O nome dos contemplados foi divulgado na semana passada, com aprovação pelo Conselho Estadual de Política Cultural do Ceará (CEPC). Para a seleção dos agraciados, a Secult abriu ao público uma consulta, feita online.

Os indicados foram avaliados por uma Comissão de Seleção composta por sete membros: três integrantes do Conselho Estadual de Política Cultural do Ceará (CEPC); dois integrantes da Secretaria da Cultura do Estado do Ceará; um representante da Universidade Regional do Cariri (URCA); e um representante da Fundação Memorial Patativa do Assaré.

Trajetória

Filho de Tobias Pereira de Caldas e da poetisa Maria Bandeira de França, o poeta Pedro Bandeira é neto materno do famoso cantador nordestino, Manoel Galdino Bandeira, de quem herdou o talento de repentista. Aos 6 anos de idade já fazia versos, e aos 17 tornou-se cantador profissional. Também formou-se em Letras, Teologia e Direito. É poeta, repentista, cantador, cordelista, escritor e radialista.
O elo com o Ceará começou desde pequeno e ainda é geográfico. “Nasci lá, mas bebendo água nas cabeceiras dos rios que nascem no Cariri. Minha vida ficou moldada e encarnada no sertão. Sou um menino do sertão”, conta. E foi essa vida no campo que o inspirou na poesia.
Resolveu aprimorar o verso, cantar metrificado e sonorizado. Com o tempo, teve a companhia de vários parceiros como Arrudinha Batista, José Bandeira e José Vicente e Geraldo Amâncio. Sua trajetória na radiofonia começou na Rádio Educadora, em Crato, quando começou a cantar em 1955 e as portas se abriram. “Eu choro, canto e aboio”, descreve.

Missa do Vaqueiro

Foi com no comando do programa de rádio “Viola e violeiros”, um dos mais ouvidos do Nordeste, que ficou conhecido. Por isso, Luiz Gonzaga e o Padre João Câncio o convidaram para ajudar na organização da primeira Missa do Vaqueiro, em Serrita (PE), dedicada à memória do vaqueiro Raimundo Jacó, primo do “Rei do Baião”, que foi brutalmente assassinado.

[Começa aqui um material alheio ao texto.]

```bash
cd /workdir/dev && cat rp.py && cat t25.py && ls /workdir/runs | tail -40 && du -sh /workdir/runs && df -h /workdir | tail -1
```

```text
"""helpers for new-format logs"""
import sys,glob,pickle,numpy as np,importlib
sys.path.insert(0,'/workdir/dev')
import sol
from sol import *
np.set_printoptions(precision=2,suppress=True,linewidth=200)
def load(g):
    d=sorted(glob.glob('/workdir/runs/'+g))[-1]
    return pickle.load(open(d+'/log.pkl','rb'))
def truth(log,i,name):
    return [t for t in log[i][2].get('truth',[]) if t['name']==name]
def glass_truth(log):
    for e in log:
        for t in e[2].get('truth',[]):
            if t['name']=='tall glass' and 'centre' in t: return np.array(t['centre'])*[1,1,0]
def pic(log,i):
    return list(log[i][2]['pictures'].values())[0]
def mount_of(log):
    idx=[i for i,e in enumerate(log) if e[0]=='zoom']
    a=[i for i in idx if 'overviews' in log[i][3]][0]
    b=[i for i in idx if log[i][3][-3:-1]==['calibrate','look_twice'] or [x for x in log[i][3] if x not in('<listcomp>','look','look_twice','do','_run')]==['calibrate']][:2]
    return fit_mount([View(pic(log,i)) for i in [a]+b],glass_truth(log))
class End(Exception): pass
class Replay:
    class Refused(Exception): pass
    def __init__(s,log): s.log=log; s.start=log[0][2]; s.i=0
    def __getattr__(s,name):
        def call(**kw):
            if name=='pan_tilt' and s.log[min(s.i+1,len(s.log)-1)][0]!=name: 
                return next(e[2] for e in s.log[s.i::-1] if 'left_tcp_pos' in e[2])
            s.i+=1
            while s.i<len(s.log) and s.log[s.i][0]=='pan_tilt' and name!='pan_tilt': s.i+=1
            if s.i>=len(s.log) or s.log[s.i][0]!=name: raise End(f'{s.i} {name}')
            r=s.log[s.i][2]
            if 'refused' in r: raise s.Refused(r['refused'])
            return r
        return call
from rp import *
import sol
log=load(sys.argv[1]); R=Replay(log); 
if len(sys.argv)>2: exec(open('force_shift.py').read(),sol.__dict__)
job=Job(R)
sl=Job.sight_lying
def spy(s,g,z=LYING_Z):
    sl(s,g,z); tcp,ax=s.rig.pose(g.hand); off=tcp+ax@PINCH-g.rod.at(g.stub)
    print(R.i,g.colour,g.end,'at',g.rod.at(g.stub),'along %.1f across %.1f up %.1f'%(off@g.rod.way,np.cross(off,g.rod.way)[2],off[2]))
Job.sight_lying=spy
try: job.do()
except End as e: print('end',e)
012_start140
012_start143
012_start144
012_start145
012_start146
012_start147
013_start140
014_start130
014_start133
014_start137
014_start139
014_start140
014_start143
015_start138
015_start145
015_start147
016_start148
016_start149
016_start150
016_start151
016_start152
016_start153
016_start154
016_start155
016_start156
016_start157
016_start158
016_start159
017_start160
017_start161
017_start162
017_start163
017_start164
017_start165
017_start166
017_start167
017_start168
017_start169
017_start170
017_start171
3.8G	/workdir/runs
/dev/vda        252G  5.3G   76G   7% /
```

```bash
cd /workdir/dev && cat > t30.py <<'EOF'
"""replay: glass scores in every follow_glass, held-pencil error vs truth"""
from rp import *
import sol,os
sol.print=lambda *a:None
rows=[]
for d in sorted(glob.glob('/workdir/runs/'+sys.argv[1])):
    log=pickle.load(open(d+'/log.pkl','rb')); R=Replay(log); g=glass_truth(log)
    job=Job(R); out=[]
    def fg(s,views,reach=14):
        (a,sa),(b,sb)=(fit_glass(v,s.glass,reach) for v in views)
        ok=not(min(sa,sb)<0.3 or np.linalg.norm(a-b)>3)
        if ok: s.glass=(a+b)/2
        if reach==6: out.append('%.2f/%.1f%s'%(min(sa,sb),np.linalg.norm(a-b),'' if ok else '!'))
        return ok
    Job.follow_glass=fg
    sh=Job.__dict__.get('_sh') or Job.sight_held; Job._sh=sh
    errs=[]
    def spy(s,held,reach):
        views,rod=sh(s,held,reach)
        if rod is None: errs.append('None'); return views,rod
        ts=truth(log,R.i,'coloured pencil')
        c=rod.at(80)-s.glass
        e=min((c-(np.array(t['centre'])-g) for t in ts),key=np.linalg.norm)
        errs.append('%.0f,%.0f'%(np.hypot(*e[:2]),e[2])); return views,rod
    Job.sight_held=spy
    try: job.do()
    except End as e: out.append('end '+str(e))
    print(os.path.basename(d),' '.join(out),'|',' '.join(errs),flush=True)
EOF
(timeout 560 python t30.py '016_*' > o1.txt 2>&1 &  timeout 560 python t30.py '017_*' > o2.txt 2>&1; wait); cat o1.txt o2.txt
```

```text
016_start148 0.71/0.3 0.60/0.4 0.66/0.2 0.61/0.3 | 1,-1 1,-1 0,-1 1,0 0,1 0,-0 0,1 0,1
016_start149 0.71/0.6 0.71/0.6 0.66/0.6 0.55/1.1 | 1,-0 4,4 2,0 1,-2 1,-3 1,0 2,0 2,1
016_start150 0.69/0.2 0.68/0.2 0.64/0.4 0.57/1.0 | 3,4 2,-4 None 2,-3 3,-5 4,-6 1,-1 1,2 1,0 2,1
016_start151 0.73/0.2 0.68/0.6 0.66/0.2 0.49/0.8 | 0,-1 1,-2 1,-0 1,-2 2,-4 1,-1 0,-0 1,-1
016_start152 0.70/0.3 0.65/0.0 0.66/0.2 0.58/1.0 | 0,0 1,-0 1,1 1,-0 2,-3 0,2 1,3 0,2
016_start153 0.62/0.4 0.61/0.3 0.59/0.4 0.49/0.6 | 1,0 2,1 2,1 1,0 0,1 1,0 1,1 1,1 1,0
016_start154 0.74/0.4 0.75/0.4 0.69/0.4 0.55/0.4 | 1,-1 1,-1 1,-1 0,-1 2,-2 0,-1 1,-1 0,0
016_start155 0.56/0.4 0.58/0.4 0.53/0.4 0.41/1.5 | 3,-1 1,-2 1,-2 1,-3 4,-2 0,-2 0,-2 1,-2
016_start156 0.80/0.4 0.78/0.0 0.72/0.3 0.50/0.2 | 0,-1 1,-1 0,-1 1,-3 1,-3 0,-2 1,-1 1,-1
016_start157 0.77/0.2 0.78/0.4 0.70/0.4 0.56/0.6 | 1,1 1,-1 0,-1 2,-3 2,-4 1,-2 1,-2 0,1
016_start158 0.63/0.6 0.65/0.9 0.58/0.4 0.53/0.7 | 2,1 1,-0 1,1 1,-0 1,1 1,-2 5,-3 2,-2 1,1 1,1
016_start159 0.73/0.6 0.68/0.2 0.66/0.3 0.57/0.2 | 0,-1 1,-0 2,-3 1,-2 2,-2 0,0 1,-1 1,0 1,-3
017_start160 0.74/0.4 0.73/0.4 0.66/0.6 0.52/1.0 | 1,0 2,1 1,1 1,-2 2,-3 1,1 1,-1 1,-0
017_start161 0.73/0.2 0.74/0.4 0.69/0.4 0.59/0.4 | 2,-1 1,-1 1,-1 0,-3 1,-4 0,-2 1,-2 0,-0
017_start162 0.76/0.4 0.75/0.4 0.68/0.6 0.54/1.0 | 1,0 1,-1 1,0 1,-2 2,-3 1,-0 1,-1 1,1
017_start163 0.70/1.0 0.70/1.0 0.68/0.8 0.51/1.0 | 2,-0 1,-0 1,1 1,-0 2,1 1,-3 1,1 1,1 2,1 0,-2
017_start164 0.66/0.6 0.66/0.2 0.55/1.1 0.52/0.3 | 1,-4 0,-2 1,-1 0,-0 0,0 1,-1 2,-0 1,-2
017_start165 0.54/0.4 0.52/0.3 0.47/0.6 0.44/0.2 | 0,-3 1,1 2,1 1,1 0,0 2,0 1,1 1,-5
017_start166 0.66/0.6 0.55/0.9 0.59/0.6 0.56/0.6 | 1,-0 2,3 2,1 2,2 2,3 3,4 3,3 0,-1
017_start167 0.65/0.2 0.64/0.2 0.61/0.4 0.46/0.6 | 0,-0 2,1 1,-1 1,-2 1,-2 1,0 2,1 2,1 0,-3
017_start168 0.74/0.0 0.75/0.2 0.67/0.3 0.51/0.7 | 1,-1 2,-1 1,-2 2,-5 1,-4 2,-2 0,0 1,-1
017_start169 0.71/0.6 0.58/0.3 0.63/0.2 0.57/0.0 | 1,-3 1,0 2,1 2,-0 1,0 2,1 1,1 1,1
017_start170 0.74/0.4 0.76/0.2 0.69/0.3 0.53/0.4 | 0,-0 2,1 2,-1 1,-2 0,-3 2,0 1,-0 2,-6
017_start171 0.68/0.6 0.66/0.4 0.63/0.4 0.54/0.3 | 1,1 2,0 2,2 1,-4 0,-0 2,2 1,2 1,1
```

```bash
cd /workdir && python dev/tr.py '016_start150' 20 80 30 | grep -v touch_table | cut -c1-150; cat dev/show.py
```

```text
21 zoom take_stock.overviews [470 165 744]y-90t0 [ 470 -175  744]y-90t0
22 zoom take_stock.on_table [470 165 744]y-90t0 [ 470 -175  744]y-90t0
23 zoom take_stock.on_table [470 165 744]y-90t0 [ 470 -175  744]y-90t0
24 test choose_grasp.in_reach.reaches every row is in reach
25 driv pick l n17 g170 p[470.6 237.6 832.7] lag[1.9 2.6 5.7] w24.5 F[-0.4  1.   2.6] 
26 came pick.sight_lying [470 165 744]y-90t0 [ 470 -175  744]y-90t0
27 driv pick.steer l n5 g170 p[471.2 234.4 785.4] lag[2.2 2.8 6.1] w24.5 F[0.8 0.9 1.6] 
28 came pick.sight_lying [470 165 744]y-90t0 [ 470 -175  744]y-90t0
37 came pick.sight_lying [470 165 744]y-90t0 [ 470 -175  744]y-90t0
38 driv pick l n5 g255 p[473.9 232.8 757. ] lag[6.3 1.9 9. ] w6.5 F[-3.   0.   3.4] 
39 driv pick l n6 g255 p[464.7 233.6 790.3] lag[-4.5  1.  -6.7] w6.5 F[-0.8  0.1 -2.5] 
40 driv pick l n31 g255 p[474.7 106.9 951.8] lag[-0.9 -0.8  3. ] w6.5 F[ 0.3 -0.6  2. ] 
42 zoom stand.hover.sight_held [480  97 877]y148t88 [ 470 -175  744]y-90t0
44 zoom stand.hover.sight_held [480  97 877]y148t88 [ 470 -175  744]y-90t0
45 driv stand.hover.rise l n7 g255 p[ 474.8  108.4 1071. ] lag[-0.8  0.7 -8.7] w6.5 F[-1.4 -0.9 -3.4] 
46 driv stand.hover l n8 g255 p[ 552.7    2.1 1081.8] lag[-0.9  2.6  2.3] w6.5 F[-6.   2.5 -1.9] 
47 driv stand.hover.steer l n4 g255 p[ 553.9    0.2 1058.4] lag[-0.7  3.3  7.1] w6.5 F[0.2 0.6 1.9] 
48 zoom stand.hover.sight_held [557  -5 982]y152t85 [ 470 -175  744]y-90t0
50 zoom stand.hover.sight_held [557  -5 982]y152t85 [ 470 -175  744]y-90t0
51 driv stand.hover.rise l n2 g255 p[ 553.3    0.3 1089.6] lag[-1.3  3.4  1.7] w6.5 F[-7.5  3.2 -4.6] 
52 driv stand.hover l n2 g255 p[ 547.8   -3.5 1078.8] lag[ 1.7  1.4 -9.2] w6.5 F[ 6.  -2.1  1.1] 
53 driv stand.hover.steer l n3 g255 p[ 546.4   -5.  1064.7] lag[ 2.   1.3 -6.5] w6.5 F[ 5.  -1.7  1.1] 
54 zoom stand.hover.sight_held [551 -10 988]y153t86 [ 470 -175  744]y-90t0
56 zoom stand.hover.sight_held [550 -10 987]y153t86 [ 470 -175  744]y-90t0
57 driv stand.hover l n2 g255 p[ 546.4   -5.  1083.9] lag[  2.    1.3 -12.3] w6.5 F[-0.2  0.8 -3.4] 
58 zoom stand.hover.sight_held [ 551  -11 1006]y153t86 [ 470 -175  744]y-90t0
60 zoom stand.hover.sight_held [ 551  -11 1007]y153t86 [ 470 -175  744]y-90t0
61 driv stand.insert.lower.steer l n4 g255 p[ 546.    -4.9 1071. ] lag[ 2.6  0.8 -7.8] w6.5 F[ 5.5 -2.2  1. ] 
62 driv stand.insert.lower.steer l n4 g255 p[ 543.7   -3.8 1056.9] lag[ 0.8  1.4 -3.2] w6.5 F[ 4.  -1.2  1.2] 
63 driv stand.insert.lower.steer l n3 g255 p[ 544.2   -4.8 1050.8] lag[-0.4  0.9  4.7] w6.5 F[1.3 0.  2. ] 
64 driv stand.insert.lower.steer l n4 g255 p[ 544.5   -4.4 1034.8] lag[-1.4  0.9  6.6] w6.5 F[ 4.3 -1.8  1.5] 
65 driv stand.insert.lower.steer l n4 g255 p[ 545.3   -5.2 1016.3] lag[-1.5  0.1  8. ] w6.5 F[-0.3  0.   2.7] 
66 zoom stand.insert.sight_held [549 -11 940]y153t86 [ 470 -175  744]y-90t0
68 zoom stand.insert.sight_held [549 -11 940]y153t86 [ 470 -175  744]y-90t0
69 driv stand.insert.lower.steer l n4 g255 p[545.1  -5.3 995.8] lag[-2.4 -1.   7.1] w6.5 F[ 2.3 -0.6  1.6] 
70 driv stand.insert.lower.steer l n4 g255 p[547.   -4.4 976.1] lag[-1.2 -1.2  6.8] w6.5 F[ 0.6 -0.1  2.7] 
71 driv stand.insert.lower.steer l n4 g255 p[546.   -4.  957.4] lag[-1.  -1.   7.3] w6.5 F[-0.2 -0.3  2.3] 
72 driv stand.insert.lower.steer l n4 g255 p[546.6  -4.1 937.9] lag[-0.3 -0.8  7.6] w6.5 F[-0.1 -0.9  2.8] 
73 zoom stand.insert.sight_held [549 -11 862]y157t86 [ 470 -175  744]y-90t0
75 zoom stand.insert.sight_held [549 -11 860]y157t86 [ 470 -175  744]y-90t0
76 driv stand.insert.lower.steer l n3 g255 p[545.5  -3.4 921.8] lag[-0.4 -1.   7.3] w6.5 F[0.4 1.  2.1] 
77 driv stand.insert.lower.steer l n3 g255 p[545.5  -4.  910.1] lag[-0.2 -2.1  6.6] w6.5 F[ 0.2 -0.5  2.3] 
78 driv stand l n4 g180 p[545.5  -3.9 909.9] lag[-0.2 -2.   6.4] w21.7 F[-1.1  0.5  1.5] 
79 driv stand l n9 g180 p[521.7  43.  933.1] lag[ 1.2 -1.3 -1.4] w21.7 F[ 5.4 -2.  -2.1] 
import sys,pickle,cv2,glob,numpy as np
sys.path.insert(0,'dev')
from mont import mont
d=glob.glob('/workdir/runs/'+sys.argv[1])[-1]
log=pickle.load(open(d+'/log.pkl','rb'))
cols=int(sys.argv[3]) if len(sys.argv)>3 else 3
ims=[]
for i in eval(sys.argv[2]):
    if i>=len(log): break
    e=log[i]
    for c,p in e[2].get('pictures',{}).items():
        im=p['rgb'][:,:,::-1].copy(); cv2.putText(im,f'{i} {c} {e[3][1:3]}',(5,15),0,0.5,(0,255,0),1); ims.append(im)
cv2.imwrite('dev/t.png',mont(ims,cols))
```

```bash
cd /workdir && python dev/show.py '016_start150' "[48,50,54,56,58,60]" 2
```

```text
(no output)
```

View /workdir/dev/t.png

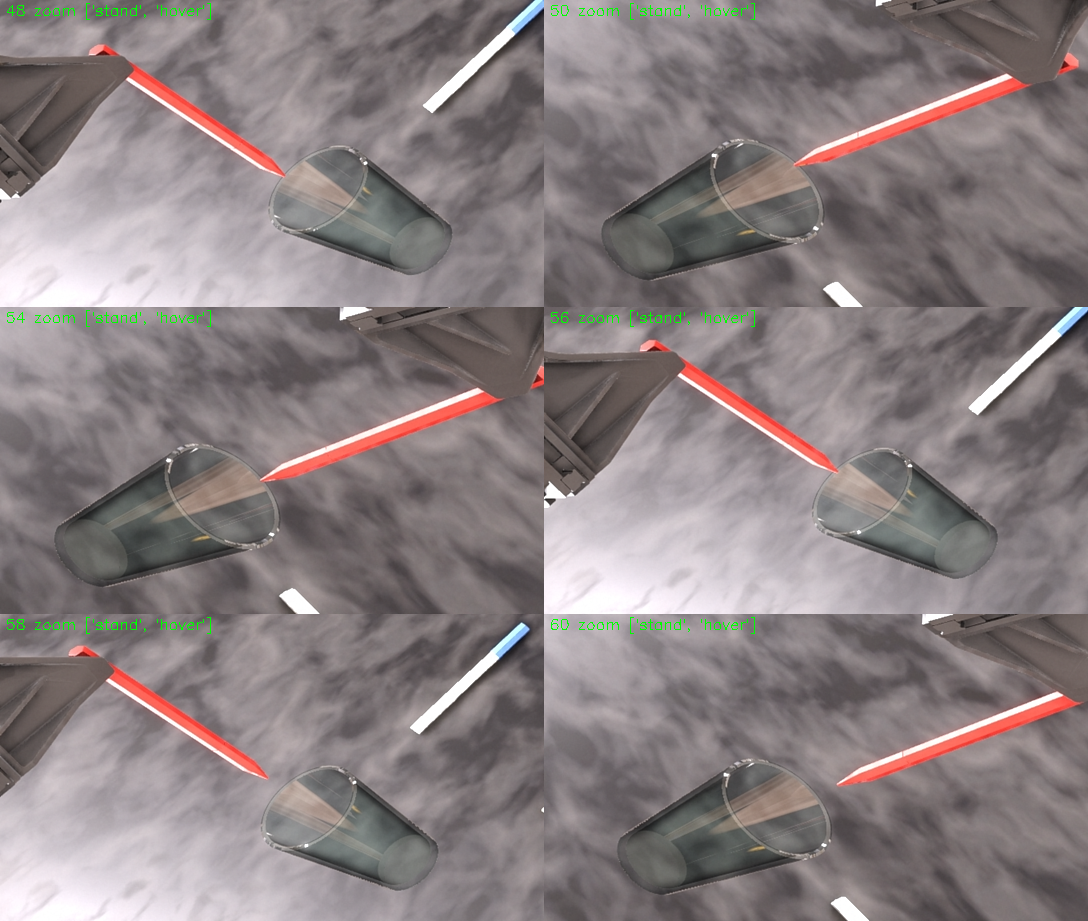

A primeira celebração reuniu cerca de 2 mil vaqueiros. Já ano passado, a Missa do Vaqueiro chegou a 48ª edição e Pedro permanece participando. “Nunca perdi uma celebração, nem mesmo quando estive doente. Sou tido como o último remanescente dos criadores, responsáveis pela missa”, completa.

A vaquejada sempre fez parte de sua cantoria. O aboio do próprio Raimundo Jacó foi inspiração. Quando as “vaquejadas urbanas”, como ele classifica, se popularizaram, Pedro Bandeira fez seus primeiros versos com o tema e, uma de suas poesias, “Corrida de Mourão”, foi gravada por Luiz Gonzaga e Fagner.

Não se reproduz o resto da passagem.